PENGERTIAN PERBEDAAN NARKOTIKA DAN PSIKOTROPIKA

      Narkotika dan psikotropika mungkin anda sering mendengarnya dilingkungan sekitar maupun dari Tv yang sering muncul pemberitaanya tentang penangkapan bandar narkoba oleh kepolisian maupun pencandu psikotropika.dalam hal ini narkotika dan psikotropika dilarang keras oleh hukum negara tapi apa sebenarnya perbedaan narkotika dan psikotropika? Berikut saya bagikan pengertian mengenai kedua kata tersebut dan sesuatu yang harus dihindari ini.

      Pada umumnya, narkoba dan psikotropika merupakan obat atau bahan yang sangat berbahaya. bila obat tersebut dikonsumsi maka yang akan terjadi anda akan mengalami kecanduan obat tersebut. Sebetulnya, obat ini boleh digunakan di dunia medis namun berbeda penggunaan. Di dunia medis, narkoba digunakan untuk membius pasien saat pasien tersebut akan dioperasi. Narkoba juga tetap digunakan dan dikonsumsi oleh pasien dengan penyakit-penyakit tertentu.
    Untuk lebih jelasnya perhatikan tabel dibawah ini mengenai perbedaan narkotika dan psikotropika . Pada tabel ini akan terlihat beberapa perbedaan.

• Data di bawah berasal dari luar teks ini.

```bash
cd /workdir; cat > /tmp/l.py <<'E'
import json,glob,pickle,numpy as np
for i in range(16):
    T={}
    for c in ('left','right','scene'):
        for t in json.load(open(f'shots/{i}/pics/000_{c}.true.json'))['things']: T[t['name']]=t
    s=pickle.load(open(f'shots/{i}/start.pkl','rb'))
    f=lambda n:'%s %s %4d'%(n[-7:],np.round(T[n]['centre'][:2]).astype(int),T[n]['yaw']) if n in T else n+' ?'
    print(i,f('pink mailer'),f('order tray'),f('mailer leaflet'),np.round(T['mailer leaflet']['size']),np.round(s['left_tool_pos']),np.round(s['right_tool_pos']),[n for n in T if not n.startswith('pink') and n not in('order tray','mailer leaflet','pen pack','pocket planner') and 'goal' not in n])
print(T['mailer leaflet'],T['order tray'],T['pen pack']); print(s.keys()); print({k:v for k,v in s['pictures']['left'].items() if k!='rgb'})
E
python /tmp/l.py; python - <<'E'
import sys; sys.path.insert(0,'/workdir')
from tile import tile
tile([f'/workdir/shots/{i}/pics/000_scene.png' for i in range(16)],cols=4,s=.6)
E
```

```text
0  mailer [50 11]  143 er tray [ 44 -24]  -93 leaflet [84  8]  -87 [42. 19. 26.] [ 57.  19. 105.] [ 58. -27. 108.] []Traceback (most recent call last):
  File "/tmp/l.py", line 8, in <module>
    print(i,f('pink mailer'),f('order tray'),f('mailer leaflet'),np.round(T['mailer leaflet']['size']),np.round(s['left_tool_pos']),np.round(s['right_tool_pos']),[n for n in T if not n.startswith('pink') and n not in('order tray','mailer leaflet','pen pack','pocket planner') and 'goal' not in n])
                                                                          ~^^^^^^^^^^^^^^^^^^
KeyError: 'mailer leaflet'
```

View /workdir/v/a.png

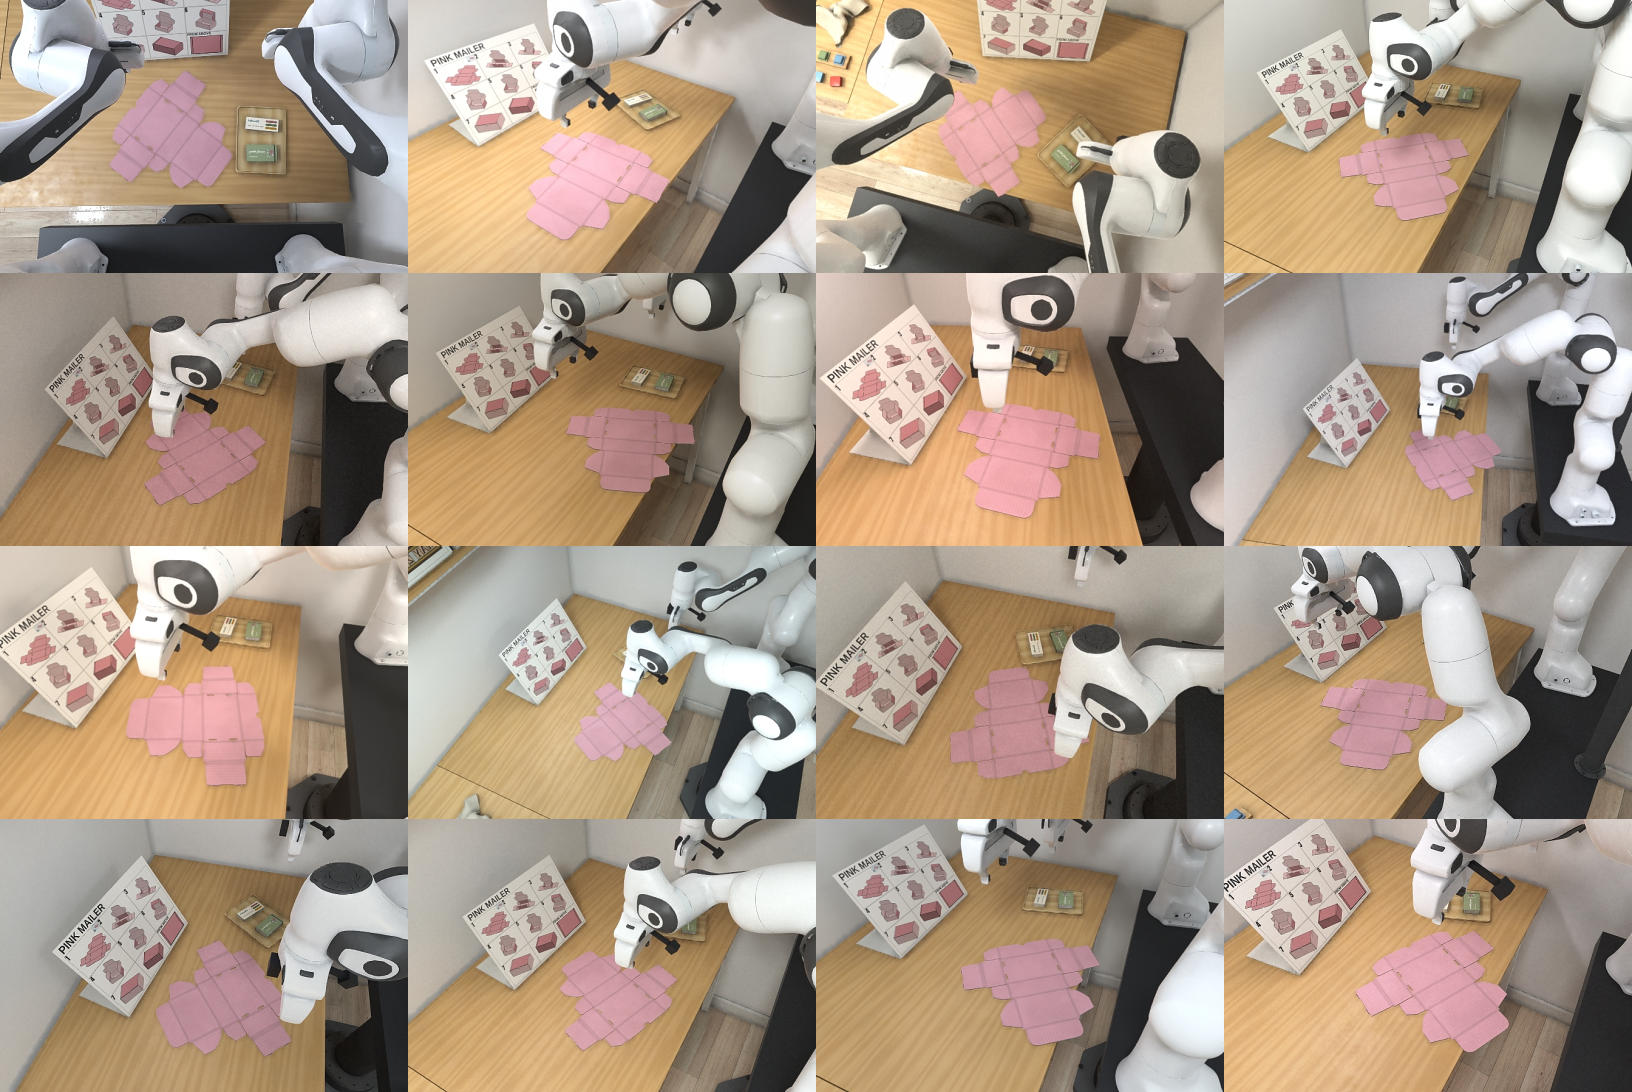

Perbedaan antara narkotika dan psikotropika bisa dilihat dari bahan utama pembuatannya, cara kerja masing-masing obat, efeknya bagi tubuh pengguna, status obat tersebut, dan jenisnya yang beragam.
Narkotika
Psikotropika
Bahan Utama
Terbuat dari 3 jenis tanaman tanaman
Terbuat dari bahan kimia non narkotika
Cara kerja
Membuat penggunanya tidak merasakan sakit walaupun disakiti
Membuat penggunanya mengalami perubahan mental dan tingkah laku
Efek
Kecanduan dan tubuh tidak merasakan sakit
Kecanduan dan mengalami halusinasi
Status
Termasuk dalam psikotropika
Tidak termasuk dalam narkotika
Jenis
Morfin, heroin, ganja, kokain, lysergenic acid, dan lain sebagainya
Ekstasi, sabu-sabu, sedatif, nipam, angle dust, dan lain sebagainya

Berikut Contoh Penggolongan Narkotika dan Psikotropika
       Narkotika Menurut UU No.22 tahun 1997, narkotika merupakan zat atau obat yang berasal dari tanaman atau bukan tanaman baik sintesis maupun semi sintesis yang dapat menyebabkan penurunan atau perubahan kesadaran, hilangnya rasa, mengurangi sampai menghilangkan rasa nyeri, dan dapat menimbulkan ketergantungan.
Narkotika digolongkan menjadi 3 golongan :
Golongan I

  1. Hanya digunakan untuk kepentingan pengembangan ilmu pengetahuan
  2. Tidak digunakan dalam terapi
  3. Potensi ketergantungan sangat tinggi
  4. Contoh : Heroin (putauw), kokain, ganja
Golongan II

  1. Untuk pengobatan pilihan terakhir
  2. Untuk pengembangan ilmu pengetahuan
  3. Potensi ketergantungan sangat tinggi
  4. Contoh : fentanil, petidin, morfin

Golongan III

  1. Digunakan dalam terapi
  2. Potensi ketergantungan ringan
  3. Contoh : kodein, difenoksilat
        Psikotropika Menurut UU No.5 Tahun 1997, psikotropika merupakan zat atau obat baik alamiah atau sintesis bukan narkotika yang bersifat psikoaktif melalui pengaruh selektif pada susunan saraf pusat yang menyebabkan perubahan aktivitas mental dan perilaku.
Psikotropika digolongkan menjadi 4 golongan :
Baca Juga : Pengertia Obat Bebas,Obat Bebas Terbatas Dan Obat Keras
Golongan I

  1. Hanya untuk tujuan pengembangan ilmu pengetahuan
  2. Tidak digunakan dalam terapi
  3. Potensi sindrom ketergantungan amat kuat
  4. Contoh : LSD, MDMA/ekstasi

Golongan II

  1. Untuk pengobatan
  2. Untuk pengembangan ilmu pengetahuan
  3. Potensi sindrom ketergantungan kuat
  4. Contoh : metamfetamin (shabu), sekobarbital

Golongan III

  1. Untuk pengobatan atau terapi
  2. Untuk pengembangan ilmu pengetahuan
  3. Potensi sindrom ketergantungan sedang
  4. Contoh : amobarbital, pentazosine

Golongan IV

  1. Untuk pengobatan atau terapi
  2. Untuk pengembangan ilmu pengetahuan
  3. Potensi sindrom ketergantungan ringan
  4. Contoh : diazepam, halozepam, triazolam, klordiazepoksida.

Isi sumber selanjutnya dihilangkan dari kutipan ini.